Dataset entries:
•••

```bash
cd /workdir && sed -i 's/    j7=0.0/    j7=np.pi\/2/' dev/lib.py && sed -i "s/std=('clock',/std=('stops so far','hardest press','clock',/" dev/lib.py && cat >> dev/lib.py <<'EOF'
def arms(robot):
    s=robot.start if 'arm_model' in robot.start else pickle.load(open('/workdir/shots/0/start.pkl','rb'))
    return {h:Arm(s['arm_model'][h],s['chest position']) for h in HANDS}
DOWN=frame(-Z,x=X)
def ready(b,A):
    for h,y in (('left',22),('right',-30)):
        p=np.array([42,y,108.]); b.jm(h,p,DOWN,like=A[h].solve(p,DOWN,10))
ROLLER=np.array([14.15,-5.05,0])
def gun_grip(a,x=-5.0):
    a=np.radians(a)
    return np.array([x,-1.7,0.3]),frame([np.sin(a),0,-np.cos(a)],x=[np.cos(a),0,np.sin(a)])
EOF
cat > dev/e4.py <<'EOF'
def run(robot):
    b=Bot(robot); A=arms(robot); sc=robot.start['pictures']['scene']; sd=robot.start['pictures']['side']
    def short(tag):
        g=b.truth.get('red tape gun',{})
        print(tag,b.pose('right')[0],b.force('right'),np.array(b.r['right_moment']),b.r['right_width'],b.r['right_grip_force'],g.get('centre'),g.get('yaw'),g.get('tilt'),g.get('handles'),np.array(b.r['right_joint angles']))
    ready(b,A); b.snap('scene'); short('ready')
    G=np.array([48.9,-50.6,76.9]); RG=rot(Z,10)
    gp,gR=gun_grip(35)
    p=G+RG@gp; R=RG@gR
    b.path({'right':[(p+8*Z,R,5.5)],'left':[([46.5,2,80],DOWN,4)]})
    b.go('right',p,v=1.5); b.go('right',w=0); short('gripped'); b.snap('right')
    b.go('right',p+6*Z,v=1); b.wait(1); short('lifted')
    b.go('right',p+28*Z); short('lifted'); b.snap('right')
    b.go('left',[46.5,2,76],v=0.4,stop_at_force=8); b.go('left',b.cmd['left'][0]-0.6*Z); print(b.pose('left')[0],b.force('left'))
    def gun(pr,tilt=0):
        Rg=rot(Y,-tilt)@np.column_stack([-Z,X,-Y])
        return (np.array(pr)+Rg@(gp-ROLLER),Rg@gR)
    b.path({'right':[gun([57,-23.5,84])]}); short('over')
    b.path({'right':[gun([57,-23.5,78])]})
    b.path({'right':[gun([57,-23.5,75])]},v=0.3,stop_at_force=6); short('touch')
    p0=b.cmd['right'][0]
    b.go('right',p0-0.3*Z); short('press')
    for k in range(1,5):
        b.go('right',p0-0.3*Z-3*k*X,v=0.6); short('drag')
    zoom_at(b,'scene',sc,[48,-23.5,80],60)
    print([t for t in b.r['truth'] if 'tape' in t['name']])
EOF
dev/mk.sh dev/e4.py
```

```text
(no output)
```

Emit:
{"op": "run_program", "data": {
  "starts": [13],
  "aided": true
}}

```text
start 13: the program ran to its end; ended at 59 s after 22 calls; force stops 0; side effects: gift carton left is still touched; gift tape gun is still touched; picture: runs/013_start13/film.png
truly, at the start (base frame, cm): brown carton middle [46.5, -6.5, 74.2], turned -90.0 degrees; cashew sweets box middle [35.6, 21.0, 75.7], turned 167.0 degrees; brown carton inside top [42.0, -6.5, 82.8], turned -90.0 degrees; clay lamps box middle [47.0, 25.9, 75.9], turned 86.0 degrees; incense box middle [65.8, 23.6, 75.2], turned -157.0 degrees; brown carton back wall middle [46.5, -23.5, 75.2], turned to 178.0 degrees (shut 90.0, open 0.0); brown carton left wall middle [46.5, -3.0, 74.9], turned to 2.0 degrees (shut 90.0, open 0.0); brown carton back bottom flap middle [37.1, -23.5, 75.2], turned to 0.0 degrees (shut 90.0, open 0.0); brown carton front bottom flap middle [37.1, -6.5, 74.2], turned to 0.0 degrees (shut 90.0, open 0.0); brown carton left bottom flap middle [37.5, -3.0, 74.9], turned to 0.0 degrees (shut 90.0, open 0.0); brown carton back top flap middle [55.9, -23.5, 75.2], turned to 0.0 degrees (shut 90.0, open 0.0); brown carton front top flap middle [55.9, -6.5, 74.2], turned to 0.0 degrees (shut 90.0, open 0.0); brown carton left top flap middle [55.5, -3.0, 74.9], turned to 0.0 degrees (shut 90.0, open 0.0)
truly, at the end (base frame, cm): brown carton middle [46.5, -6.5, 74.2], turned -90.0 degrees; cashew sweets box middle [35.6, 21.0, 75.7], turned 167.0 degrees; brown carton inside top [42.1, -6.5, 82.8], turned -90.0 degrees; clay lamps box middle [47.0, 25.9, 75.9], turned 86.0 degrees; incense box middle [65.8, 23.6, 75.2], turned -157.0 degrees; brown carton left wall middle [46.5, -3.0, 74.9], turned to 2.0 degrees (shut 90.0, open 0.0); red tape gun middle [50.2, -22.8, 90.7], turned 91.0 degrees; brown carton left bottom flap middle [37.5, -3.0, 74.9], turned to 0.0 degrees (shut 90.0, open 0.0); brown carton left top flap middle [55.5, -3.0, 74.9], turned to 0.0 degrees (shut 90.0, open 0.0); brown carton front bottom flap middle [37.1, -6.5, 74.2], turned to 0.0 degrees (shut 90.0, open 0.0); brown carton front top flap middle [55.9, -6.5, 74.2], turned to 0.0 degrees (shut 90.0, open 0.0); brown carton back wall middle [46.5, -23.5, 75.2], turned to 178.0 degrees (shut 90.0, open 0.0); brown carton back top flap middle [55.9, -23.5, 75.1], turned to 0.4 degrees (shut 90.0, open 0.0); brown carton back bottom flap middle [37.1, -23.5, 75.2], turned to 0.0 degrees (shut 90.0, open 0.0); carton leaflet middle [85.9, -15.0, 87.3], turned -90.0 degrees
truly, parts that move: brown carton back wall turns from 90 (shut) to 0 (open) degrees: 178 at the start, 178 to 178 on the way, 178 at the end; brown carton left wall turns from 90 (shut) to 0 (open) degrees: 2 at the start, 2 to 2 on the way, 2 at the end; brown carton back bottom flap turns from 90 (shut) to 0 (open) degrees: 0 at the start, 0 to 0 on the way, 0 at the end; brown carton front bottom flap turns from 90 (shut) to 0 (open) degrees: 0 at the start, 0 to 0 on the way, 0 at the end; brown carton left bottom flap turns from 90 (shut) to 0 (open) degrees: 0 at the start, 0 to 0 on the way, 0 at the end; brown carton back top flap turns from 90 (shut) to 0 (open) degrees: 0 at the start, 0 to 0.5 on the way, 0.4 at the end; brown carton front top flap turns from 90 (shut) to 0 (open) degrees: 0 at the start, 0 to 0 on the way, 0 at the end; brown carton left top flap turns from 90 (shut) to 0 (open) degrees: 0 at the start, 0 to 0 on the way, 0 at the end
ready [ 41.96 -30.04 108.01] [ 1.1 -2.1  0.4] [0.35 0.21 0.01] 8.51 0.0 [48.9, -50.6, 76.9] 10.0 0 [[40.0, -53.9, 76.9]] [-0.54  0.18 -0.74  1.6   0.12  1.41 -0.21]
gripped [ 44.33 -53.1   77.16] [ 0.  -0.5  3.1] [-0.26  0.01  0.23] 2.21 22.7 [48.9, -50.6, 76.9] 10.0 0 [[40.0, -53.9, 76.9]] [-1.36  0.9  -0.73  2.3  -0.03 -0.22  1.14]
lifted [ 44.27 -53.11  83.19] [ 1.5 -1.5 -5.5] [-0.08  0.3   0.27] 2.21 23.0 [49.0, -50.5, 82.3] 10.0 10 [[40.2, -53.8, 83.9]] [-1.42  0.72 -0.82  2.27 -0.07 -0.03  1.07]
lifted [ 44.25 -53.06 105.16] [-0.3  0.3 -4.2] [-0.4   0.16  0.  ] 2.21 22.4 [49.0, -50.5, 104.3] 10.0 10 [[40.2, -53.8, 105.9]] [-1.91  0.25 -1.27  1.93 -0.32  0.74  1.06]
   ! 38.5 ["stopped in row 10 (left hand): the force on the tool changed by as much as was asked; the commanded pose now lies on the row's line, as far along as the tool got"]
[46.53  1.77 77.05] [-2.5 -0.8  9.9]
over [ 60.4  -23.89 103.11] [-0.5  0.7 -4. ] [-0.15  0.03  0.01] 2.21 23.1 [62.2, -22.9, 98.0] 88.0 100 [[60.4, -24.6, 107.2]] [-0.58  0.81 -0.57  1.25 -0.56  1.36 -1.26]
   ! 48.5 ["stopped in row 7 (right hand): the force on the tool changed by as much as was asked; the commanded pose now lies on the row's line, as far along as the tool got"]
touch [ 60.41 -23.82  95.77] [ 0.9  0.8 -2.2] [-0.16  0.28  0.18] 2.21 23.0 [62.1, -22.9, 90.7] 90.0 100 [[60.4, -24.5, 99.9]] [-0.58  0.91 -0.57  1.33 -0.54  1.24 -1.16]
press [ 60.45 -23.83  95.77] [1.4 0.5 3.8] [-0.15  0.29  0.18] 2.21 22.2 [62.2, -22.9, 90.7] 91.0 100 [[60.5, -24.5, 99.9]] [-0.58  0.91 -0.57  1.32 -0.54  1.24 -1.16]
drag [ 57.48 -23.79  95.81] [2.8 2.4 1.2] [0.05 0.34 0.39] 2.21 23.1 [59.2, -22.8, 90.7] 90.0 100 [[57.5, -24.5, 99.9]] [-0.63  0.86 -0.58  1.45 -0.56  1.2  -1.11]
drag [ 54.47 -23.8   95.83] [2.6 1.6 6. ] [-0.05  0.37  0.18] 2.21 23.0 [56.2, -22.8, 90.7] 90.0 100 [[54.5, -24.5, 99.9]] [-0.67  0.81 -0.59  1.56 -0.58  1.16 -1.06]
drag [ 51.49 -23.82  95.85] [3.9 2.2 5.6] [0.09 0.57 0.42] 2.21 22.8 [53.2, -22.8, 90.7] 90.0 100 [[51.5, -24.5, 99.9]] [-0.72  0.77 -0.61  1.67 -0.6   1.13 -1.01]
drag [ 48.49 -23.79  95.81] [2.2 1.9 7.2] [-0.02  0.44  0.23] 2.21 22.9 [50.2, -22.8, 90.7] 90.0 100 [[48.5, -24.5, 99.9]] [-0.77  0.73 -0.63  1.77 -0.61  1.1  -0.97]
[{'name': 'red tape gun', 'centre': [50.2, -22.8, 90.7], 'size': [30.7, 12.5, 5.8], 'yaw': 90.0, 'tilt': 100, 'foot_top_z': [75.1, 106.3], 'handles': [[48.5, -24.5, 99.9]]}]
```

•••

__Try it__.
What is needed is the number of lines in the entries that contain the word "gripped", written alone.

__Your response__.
2